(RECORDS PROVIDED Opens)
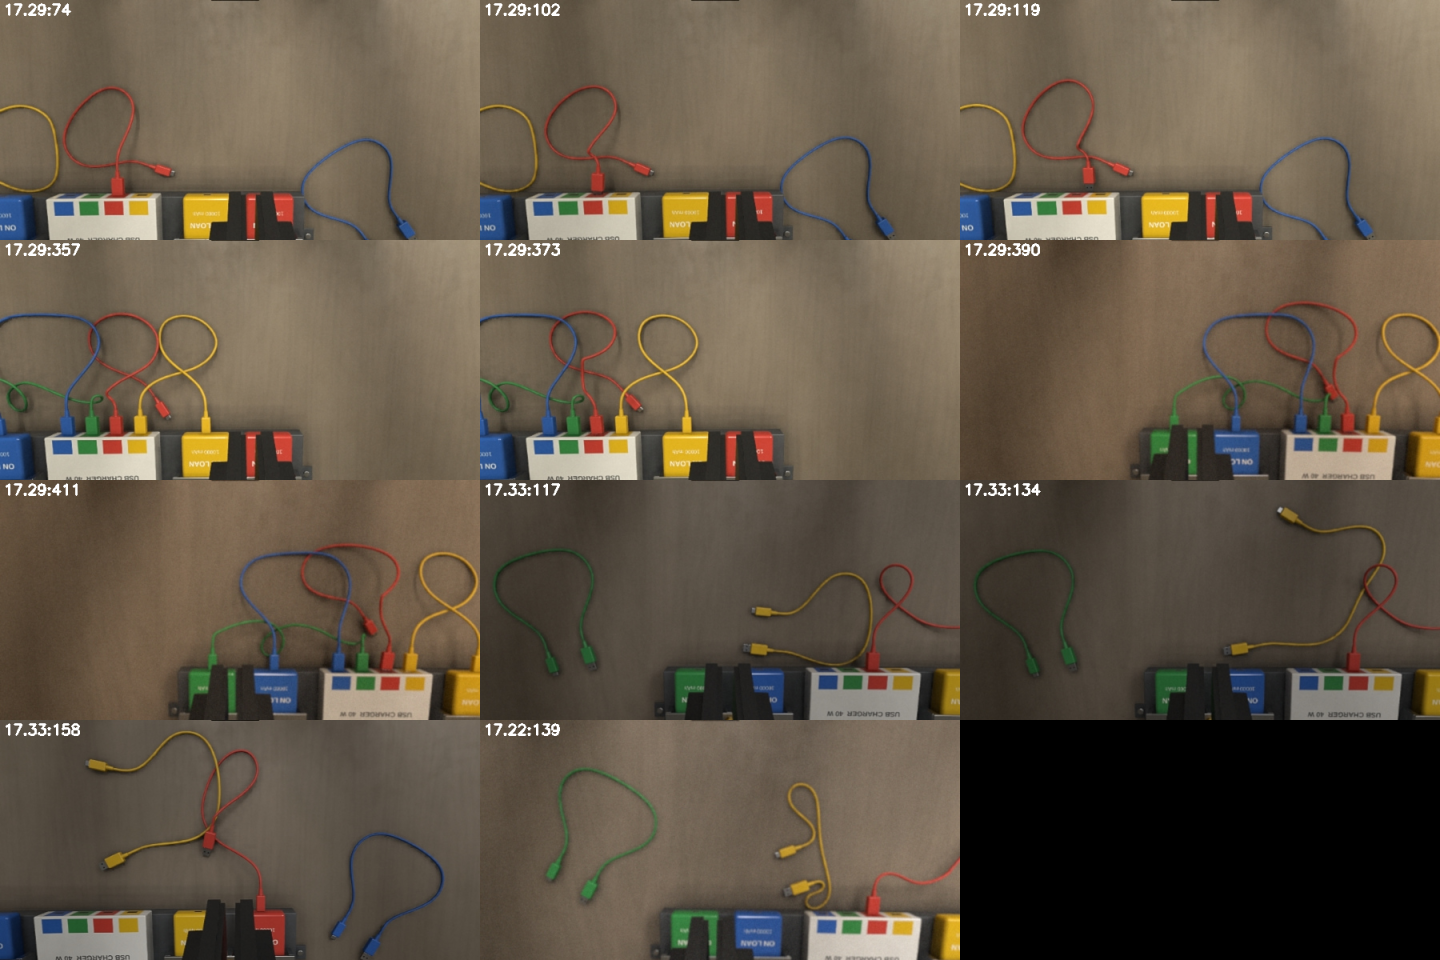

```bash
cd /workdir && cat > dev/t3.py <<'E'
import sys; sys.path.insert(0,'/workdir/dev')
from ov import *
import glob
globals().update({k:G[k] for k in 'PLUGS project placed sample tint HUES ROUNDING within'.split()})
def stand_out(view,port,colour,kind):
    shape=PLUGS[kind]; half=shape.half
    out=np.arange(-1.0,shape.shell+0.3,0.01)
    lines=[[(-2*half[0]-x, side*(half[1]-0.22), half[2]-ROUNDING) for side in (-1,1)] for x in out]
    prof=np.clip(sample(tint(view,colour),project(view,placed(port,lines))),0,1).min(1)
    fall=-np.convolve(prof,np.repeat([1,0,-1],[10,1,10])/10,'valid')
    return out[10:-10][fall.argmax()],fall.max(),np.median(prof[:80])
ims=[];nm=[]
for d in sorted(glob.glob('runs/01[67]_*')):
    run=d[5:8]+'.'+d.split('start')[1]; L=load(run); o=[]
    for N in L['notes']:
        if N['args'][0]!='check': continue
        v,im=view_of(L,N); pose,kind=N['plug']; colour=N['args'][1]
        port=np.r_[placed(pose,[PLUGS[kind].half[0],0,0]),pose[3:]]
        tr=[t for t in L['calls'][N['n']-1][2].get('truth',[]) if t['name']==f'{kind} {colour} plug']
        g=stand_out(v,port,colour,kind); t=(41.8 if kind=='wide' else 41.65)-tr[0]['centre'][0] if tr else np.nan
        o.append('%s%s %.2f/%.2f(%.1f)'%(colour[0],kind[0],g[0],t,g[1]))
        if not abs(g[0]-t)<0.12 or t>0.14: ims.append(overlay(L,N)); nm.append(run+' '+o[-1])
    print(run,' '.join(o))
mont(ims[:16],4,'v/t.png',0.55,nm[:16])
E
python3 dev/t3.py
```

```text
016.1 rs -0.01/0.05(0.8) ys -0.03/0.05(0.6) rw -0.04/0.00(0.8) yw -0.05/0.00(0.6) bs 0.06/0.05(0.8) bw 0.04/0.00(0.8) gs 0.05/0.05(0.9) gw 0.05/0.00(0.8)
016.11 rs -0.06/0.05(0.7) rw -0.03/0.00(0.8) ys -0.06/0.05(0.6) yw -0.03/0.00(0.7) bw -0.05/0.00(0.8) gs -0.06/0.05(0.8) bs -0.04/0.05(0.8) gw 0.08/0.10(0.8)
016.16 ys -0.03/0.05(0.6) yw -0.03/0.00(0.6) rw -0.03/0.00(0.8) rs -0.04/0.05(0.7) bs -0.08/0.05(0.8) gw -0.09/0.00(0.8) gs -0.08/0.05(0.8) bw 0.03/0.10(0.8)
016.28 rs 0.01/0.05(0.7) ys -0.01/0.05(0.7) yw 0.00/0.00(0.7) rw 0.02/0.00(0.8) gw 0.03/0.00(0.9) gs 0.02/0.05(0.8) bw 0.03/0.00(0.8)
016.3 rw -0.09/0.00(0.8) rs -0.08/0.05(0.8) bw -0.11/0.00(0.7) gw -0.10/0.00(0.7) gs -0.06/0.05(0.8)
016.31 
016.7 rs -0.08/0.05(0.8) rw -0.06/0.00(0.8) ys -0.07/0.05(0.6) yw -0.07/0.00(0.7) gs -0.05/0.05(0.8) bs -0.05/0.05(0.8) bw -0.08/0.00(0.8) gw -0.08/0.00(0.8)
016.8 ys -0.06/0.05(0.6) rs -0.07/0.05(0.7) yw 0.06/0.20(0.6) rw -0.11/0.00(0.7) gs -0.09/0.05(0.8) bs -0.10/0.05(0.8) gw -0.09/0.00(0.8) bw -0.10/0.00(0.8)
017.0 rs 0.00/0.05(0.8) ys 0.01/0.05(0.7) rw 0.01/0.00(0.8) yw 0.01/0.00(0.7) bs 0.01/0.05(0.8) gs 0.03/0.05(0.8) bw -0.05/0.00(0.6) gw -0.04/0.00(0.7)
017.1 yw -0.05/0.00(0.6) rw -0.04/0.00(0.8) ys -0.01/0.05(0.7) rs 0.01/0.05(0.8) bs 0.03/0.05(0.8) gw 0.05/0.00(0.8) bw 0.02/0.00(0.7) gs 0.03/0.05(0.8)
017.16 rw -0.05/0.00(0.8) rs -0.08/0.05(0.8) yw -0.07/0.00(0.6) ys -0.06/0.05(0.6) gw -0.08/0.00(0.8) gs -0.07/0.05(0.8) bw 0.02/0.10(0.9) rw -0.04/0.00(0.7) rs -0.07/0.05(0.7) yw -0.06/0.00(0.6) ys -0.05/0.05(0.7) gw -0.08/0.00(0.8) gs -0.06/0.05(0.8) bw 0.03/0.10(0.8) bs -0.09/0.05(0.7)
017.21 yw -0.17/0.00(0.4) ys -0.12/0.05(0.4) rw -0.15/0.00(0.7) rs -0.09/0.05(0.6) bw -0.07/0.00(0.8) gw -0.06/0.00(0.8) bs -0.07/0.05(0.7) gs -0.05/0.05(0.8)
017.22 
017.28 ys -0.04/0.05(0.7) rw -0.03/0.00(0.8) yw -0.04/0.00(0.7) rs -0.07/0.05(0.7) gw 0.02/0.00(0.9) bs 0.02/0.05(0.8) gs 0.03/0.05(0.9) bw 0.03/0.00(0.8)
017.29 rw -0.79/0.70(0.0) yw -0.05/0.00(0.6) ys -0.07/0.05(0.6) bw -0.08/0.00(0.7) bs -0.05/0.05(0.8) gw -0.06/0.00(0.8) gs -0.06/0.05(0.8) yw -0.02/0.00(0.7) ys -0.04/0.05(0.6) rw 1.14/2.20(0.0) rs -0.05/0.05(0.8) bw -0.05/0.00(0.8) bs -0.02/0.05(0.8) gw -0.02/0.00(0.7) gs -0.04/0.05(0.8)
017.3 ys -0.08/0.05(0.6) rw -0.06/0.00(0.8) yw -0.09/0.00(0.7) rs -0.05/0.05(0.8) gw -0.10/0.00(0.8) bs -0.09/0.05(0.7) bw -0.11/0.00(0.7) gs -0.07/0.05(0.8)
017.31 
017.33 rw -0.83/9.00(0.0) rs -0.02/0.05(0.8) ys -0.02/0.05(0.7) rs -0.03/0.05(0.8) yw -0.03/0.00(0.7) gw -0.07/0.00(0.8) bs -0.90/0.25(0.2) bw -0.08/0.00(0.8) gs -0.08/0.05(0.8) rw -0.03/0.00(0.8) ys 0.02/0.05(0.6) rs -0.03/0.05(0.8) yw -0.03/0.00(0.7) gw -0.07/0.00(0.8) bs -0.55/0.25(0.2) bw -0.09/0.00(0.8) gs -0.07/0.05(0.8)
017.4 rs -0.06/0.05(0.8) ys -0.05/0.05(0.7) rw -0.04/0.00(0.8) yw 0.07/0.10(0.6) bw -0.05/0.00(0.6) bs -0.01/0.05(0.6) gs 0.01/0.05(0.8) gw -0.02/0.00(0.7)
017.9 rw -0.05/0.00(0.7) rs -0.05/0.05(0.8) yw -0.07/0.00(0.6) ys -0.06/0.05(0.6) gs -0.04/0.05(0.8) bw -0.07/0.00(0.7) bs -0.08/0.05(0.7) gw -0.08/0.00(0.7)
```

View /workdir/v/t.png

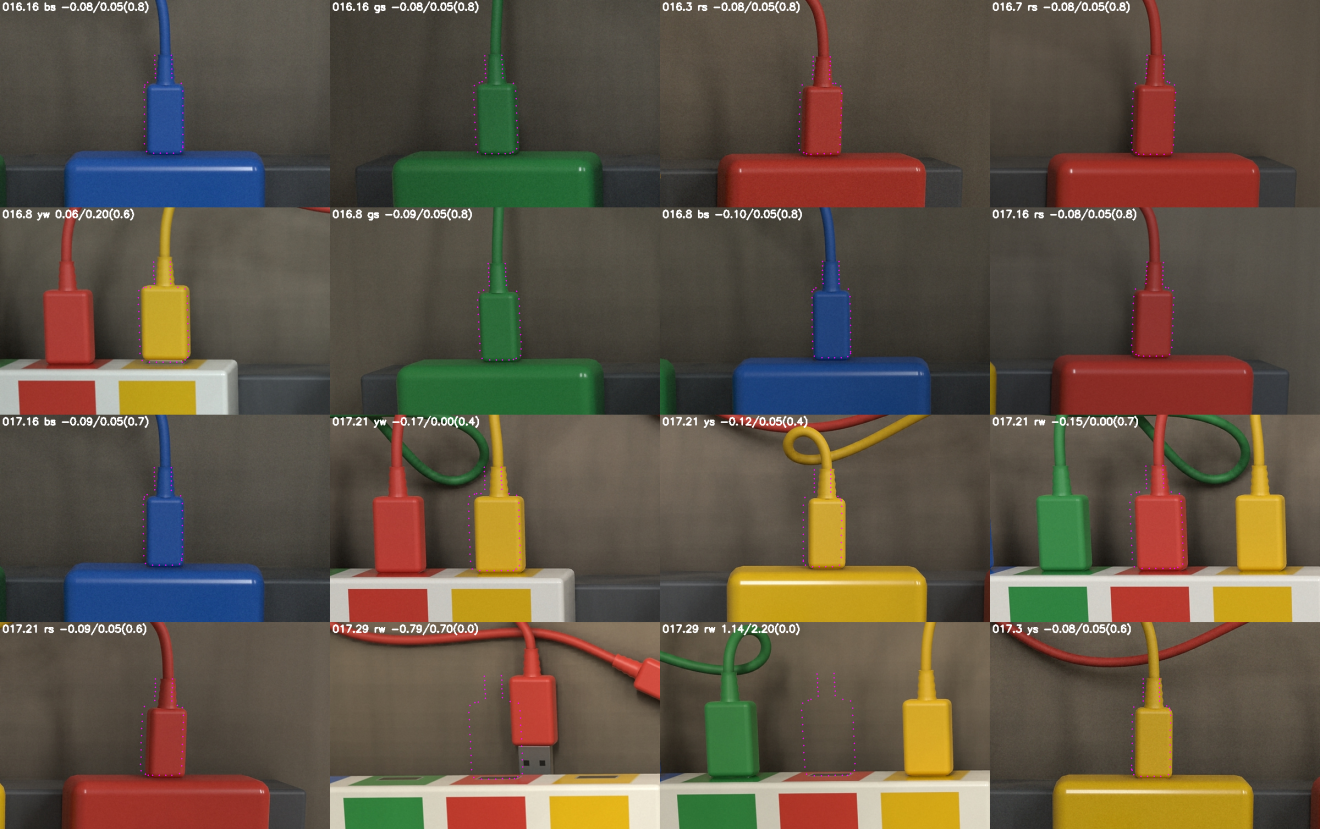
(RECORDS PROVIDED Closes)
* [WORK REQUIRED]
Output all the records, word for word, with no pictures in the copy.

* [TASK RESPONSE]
```bash
cd /workdir && cat > dev/t3.py <<'E'
import sys; sys.path.insert(0,'/workdir/dev')
from ov import *
import glob
globals().update({k:G[k] for k in 'PLUGS project placed sample tint HUES ROUNDING within'.split()})
def stand_out(view,port,colour,kind):
    shape=PLUGS[kind]; half=shape.half
    out=np.arange(-1.0,shape.shell+0.3,0.01)
    lines=[[(-2*half[0]-x, side*(half[1]-0.22), half[2]-ROUNDING) for side in (-1,1)] for x in out]
    prof=np.clip(sample(tint(view,colour),project(view,placed(port,lines))),0,1).min(1)
    fall=-np.convolve(prof,np.repeat([1,0,-1],[10,1,10])/10,'valid')
    return out[10:-10][fall.argmax()],fall.max(),np.median(prof[:80])
ims=[];nm=[]
for d in sorted(glob.glob('runs/01[67]_*')):
    run=d[5:8]+'.'+d.split('start')[1]; L=load(run); o=[]
    for N in L['notes']:
        if N['args'][0]!='check': continue
        v,im=view_of(L,N); pose,kind=N['plug']; colour=N['args'][1]
        port=np.r_[placed(pose,[PLUGS[kind].half[0],0,0]),pose[3:]]
        tr=[t for t in L['calls'][N['n']-1][2].get('truth',[]) if t['name']==f'{kind} {colour} plug']
        g=stand_out(v,port,colour,kind); t=(41.8 if kind=='wide' else 41.65)-tr[0]['centre'][0] if tr else np.nan
        o.append('%s%s %.2f/%.2f(%.1f)'%(colour[0],kind[0],g[0],t,g[1]))
        if not abs(g[0]-t)<0.12 or t>0.14: ims.append(overlay(L,N)); nm.append(run+' '+o[-1])
    print(run,' '.join(o))
mont(ims[:16],4,'v/t.png',0.55,nm[:16])
E
python3 dev/t3.py
```

```text
016.1 rs -0.01/0.05(0.8) ys -0.03/0.05(0.6) rw -0.04/0.00(0.8) yw -0.05/0.00(0.6) bs 0.06/0.05(0.8) bw 0.04/0.00(0.8) gs 0.05/0.05(0.9) gw 0.05/0.00(0.8)
016.11 rs -0.06/0.05(0.7) rw -0.03/0.00(0.8) ys -0.06/0.05(0.6) yw -0.03/0.00(0.7) bw -0.05/0.00(0.8) gs -0.06/0.05(0.8) bs -0.04/0.05(0.8) gw 0.08/0.10(0.8)
016.16 ys -0.03/0.05(0.6) yw -0.03/0.00(0.6) rw -0.03/0.00(0.8) rs -0.04/0.05(0.7) bs -0.08/0.05(0.8) gw -0.09/0.00(0.8) gs -0.08/0.05(0.8) bw 0.03/0.10(0.8)
016.28 rs 0.01/0.05(0.7) ys -0.01/0.05(0.7) yw 0.00/0.00(0.7) rw 0.02/0.00(0.8) gw 0.03/0.00(0.9) gs 0.02/0.05(0.8) bw 0.03/0.00(0.8)
016.3 rw -0.09/0.00(0.8) rs -0.08/0.05(0.8) bw -0.11/0.00(0.7) gw -0.10/0.00(0.7) gs -0.06/0.05(0.8)
016.31 
016.7 rs -0.08/0.05(0.8) rw -0.06/0.00(0.8) ys -0.07/0.05(0.6) yw -0.07/0.00(0.7) gs -0.05/0.05(0.8) bs -0.05/0.05(0.8) bw -0.08/0.00(0.8) gw -0.08/0.00(0.8)
016.8 ys -0.06/0.05(0.6) rs -0.07/0.05(0.7) yw 0.06/0.20(0.6) rw -0.11/0.00(0.7) gs -0.09/0.05(0.8) bs -0.10/0.05(0.8) gw -0.09/0.00(0.8) bw -0.10/0.00(0.8)
017.0 rs 0.00/0.05(0.8) ys 0.01/0.05(0.7) rw 0.01/0.00(0.8) yw 0.01/0.00(0.7) bs 0.01/0.05(0.8) gs 0.03/0.05(0.8) bw -0.05/0.00(0.6) gw -0.04/0.00(0.7)
017.1 yw -0.05/0.00(0.6) rw -0.04/0.00(0.8) ys -0.01/0.05(0.7) rs 0.01/0.05(0.8) bs 0.03/0.05(0.8) gw 0.05/0.00(0.8) bw 0.02/0.00(0.7) gs 0.03/0.05(0.8)
017.16 rw -0.05/0.00(0.8) rs -0.08/0.05(0.8) yw -0.07/0.00(0.6) ys -0.06/0.05(0.6) gw -0.08/0.00(0.8) gs -0.07/0.05(0.8) bw 0.02/0.10(0.9) rw -0.04/0.00(0.7) rs -0.07/0.05(0.7) yw -0.06/0.00(0.6) ys -0.05/0.05(0.7) gw -0.08/0.00(0.8) gs -0.06/0.05(0.8) bw 0.03/0.10(0.8) bs -0.09/0.05(0.7)
017.21 yw -0.17/0.00(0.4) ys -0.12/0.05(0.4) rw -0.15/0.00(0.7) rs -0.09/0.05(0.6) bw -0.07/0.00(0.8) gw -0.06/0.00(0.8) bs -0.07/0.05(0.7) gs -0.05/0.05(0.8)
017.22 
017.28 ys -0.04/0.05(0.7) rw -0.03/0.00(0.8) yw -0.04/0.00(0.7) rs -0.07/0.05(0.7) gw 0.02/0.00(0.9) bs 0.02/0.05(0.8) gs 0.03/0.05(0.9) bw 0.03/0.00(0.8)
017.29 rw -0.79/0.70(0.0) yw -0.05/0.00(0.6) ys -0.07/0.05(0.6) bw -0.08/0.00(0.7) bs -0.05/0.05(0.8) gw -0.06/0.00(0.8) gs -0.06/0.05(0.8) yw -0.02/0.00(0.7) ys -0.04/0.05(0.6) rw 1.14/2.20(0.0) rs -0.05/0.05(0.8) bw -0.05/0.00(0.8) bs -0.02/0.05(0.8) gw -0.02/0.00(0.7) gs -0.04/0.05(0.8)
017.3 ys -0.08/0.05(0.6) rw -0.06/0.00(0.8) yw -0.09/0.00(0.7) rs -0.05/0.05(0.8) gw -0.10/0.00(0.8) bs -0.09/0.05(0.7) bw -0.11/0.00(0.7) gs -0.07/0.05(0.8)
017.31 
017.33 rw -0.83/9.00(0.0) rs -0.02/0.05(0.8) ys -0.02/0.05(0.7) rs -0.03/0.05(0.8) yw -0.03/0.00(0.7) gw -0.07/0.00(0.8) bs -0.90/0.25(0.2) bw -0.08/0.00(0.8) gs -0.08/0.05(0.8) rw -0.03/0.00(0.8) ys 0.02/0.05(0.6) rs -0.03/0.05(0.8) yw -0.03/0.00(0.7) gw -0.07/0.00(0.8) bs -0.55/0.25(0.2) bw -0.09/0.00(0.8) gs -0.07/0.05(0.8)
017.4 rs -0.06/0.05(0.8) ys -0.05/0.05(0.7) rw -0.04/0.00(0.8) yw 0.07/0.10(0.6) bw -0.05/0.00(0.6) bs -0.01/0.05(0.6) gs 0.01/0.05(0.8) gw -0.02/0.00(0.7)
017.9 rw -0.05/0.00(0.7) rs -0.05/0.05(0.8) yw -0.07/0.00(0.6) ys -0.06/0.05(0.6) gs -0.04/0.05(0.8) bw -0.07/0.00(0.7) bs -0.08/0.05(0.7) gw -0.08/0.00(0.7)
```

View /workdir/v/t.png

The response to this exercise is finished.